Lemme explain it for you.

Step 1. You make the mesh, for this example it will be a square crate.

Step 2. UV map the crate, 6 sides each with 2 triangles (polys). You can "share" UV space here because maybe all the sides are the same, and so is the top and bottom. The UV map is assigned to channel 1 (diffuse).

Step 3. Make a texture from your diffuse UV map, this is what players see, assign it to UV channel 1 and your crate looks like a crate :)

Step 4. Make a "Lightmap", this is a second UV map on channel 2, no overlapping faces, no inverse faces, take up as much room in your coordiate grid as possible without going outside, and "pad" between the faces (sides of crate) so shadows don't bleed from one face to another. In this case all 12 polys are laid out, 6 nice boxes each with two polys spaced nicely, no texture.

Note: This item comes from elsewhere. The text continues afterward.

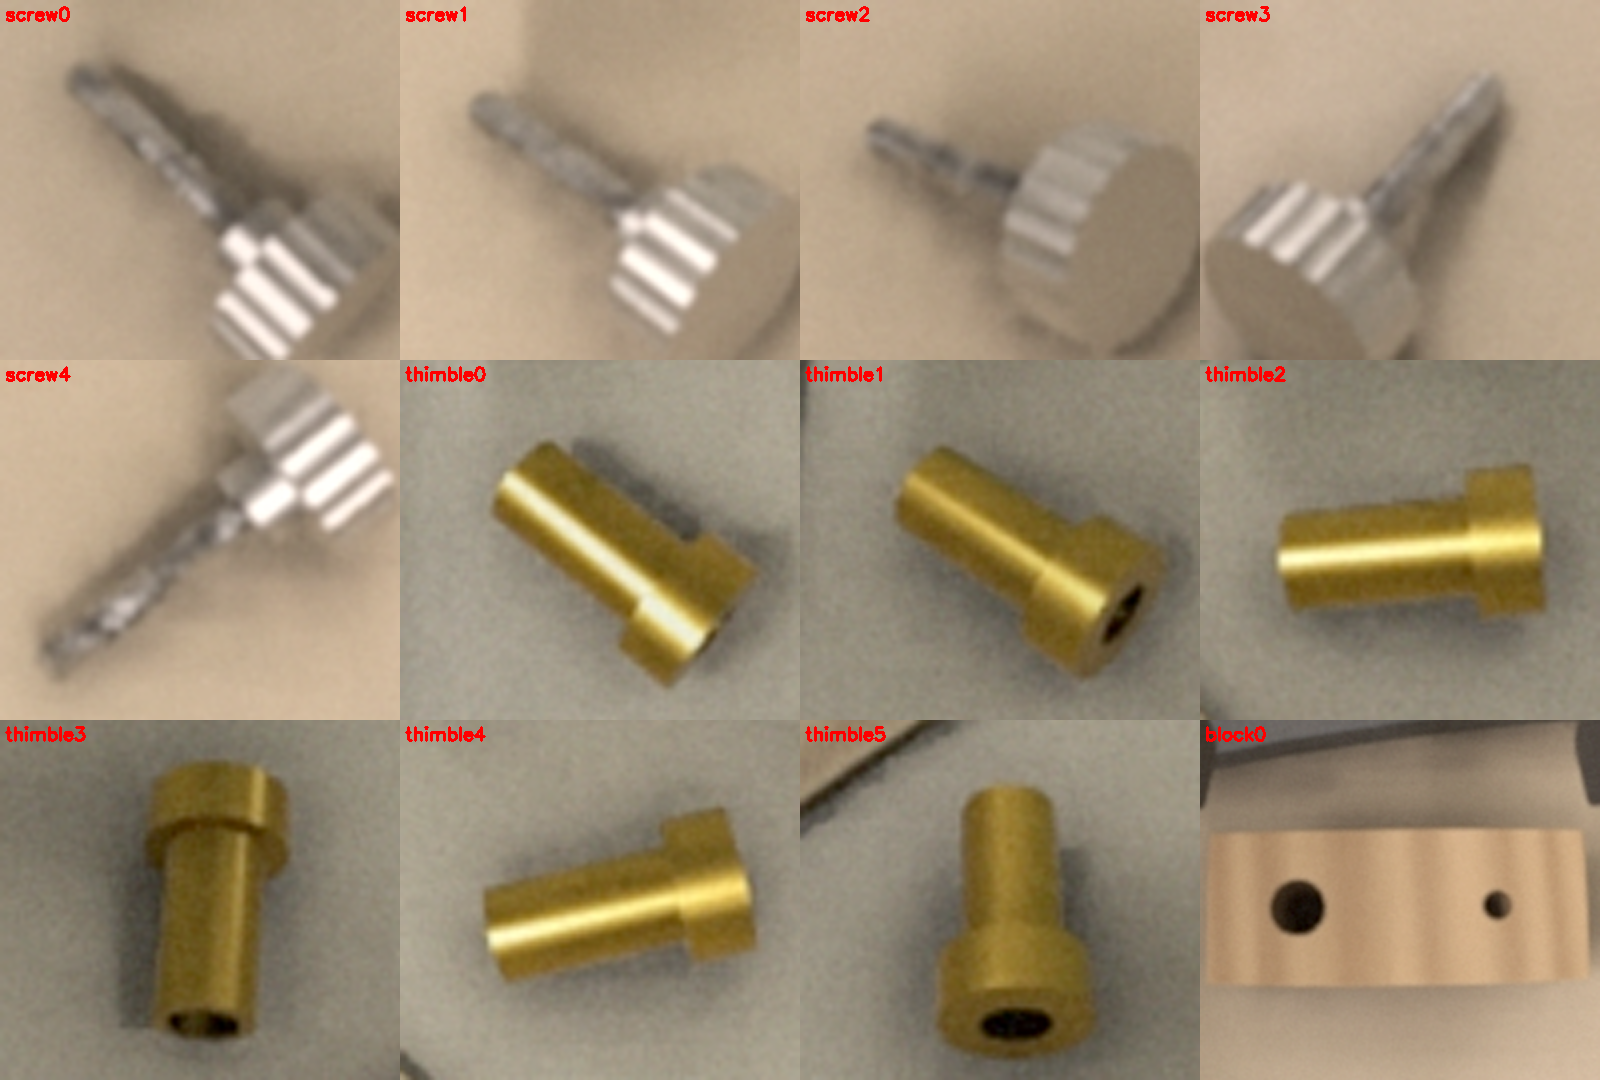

Step 5. Import mesh and diffuse texture into the SDK. If done correctly, your crate will have the texture on UV channel 0, and the lightmap on channel 1. (SDK channels are minus one from your mesh making software).

Note: If you didn't import your mesh with a lightmap (UV#2 map), you can take your mesh and UV map it again, then import it as a ASE file to pull the UV lighmap into the Mesh editor inside the SDK.